If the incomes are reasonably close, it does seem fair to split it evenly among all the participants. But of course, that's just me making assumptions, going on the necessarily limited information presented here.
Thank you, I thought I was crazy that everyone was disagreeing with me on this point. Honestly I don't understand the insinuations that I'm cheap and all the backlash.
It doesn't really matter tbh, all 5 of us are adults with good jobs. But for context's sake my sister makes about $20k more than I do, and her husband owns a part of the company he works for and gets profit sharing and other bonuses. My other sister is a nurse and I have no idea about her salary actually, but her husband is a director of a big facility and probably makes a killing.
Honestly I don't think the salaries really matter, unless one of us was working minimum wage. But for context I am including that information.
Valka D'Ur said:
It sounds like someone had an idea, and everyone is confused about the fairest way to carry it out.

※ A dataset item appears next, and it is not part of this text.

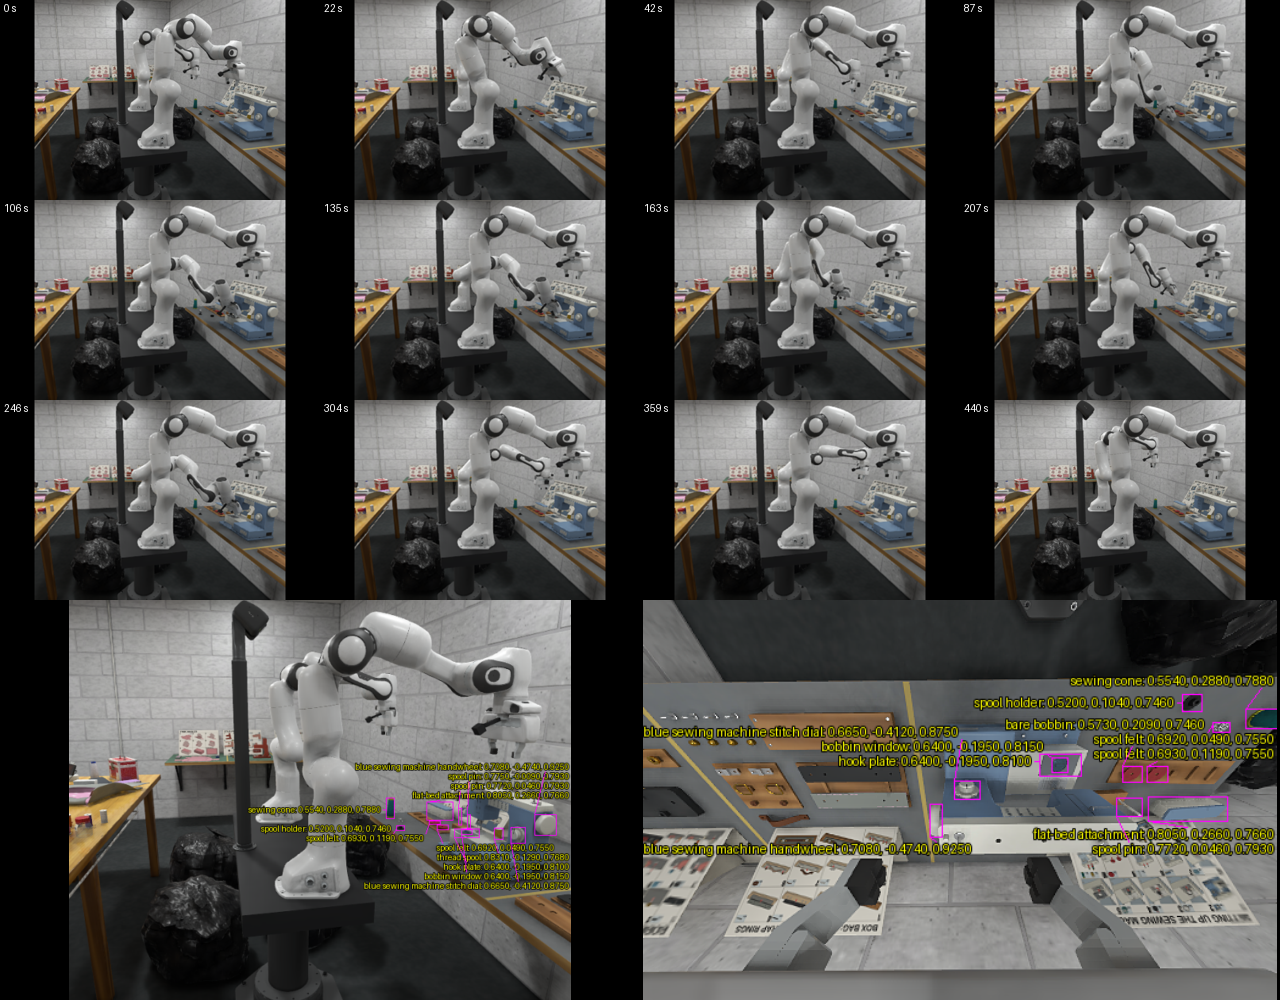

As soon as I asked how we're splitting it everyone seemed to agree that splitting it 5 ways is "fine". But initially there was sort of an assumption that it would be split 3 ways. Which is why I asked to clarify if we're doing this gift as a "From your loving kids" type of thing, which does sound sentimental, so I thought maybe that's what my sisters are going for. But no, they said they would like the gift to be from all 5 of us. Right away they said that splitting it 5 ways is "fine".
Honestly I think it's just my elder sister being low on money because she's getting an in-ground pool.. rebuilding her deck.. getting a dog.. etc. So in a sneaky way I think she would have preferred for me to pay a bit more. I don't want to accuse her of that and will give her the benefit of the doubt, but the more I think about it, the more it seems like "something like that".
Valka D'Ur said:
Would it mean more to your dad if it was the 3 of you who gave him this present, or if it was all 5 of you? Does he consider your sisters' SOs to be more than just sons-in-law? If it's the latter, it seems that it's not a bad thing to split this 5 ways.
My dad loves my sisters' husbands and they are over often. They have been accepted into the family and then some.
I am not sure which type of gift my dad would prefer. I think he might tear up a bit if he got a gift from just me and my sisters, and for example liquor from my sisters' husbands. That does seem a bit more sentimental. But honestly it's hard to say which one he would prefer more. He does consider my sisters' husbands to be close family. One of them (the non-Polish guy) is even learning Polish! He even converted religions just to appease my parents. They never even asked him to and they would't really give a crap either way. He's really gone out of his way to be a part of this family and we all love him for it. The other guy was already Polish so it was easier, and he is equally liked by my parents.
Valka D'Ur said:
Just because we've said "this is the way it's done" that doesn't mean it's actually the best way. It's the most expedient way, and the goal is usually to minimize the chances for a family argument (it doesn't always work).
It seems to me that an unfair splitting of the cost is more likely to lead to arguments rather than a more fair 5 way split. But mind you I come from a family of logical thinkers - physicists, math teachers, scientists, etc. Even so, I think my sisters are swayed a bit by North American traditions in this case. It's hard to say though.
Valka D'Ur said:
So $950 split 5 ways is $190 per person. Your sisters and their SOs would end up paying $380/couple. If they think you're underpaying, you could offer to make up the difference in another way... such as doing some sort of chores or other favors/services for your dad that he'd normally have to pay someone to do it.
Not sure how much extra you offered to chip in.
I didn't mention an amount but I would be willing to pay 25% of the gift, the rest split between them. I mentioned that I would pay more, but they didn't even respond to it. So I think in their minds we either split it 5 ways, or we split it 6 ways and I pay for 2 people. Doesn't seem like an "in between" solution is in the cards, but maybe I'm wrong.
I am totally for me personally paying for some other aspect of the celebrations, as a personal gesture to my father. We are taking him out to dinner to a nice restaurant. I would totally pay for his entire dinner, but my sisters want to split that too. I don't think they would like it if I paid for the whole meal, they want in on the gesture.
Essentially this is how I look at it:
Me, my sister, and her husband order a pizza, which costs $15 after taxes and delivery. We all eat an equal amount of slices.
Does it make more sense for me to pay $7.50, my sister to pay $3.75, and her husband to pay $3.75.. or for each one of us to pay $5?
Logic drives a lot of my thoughts. I'm a math guy as well. I don't understand how it would ever make sense for me to pay $7.50 and for that to be fair. But I am willing to listen and understand why people are upset that I'm not paying for half of the pizza. The only reason I've seen so far is "Because tradition". I would need a far more logical break-down of why I'm wrong in order for me to change my mind. So if such a reason exists, please share it with me, because my mind is open and I am willing to listen.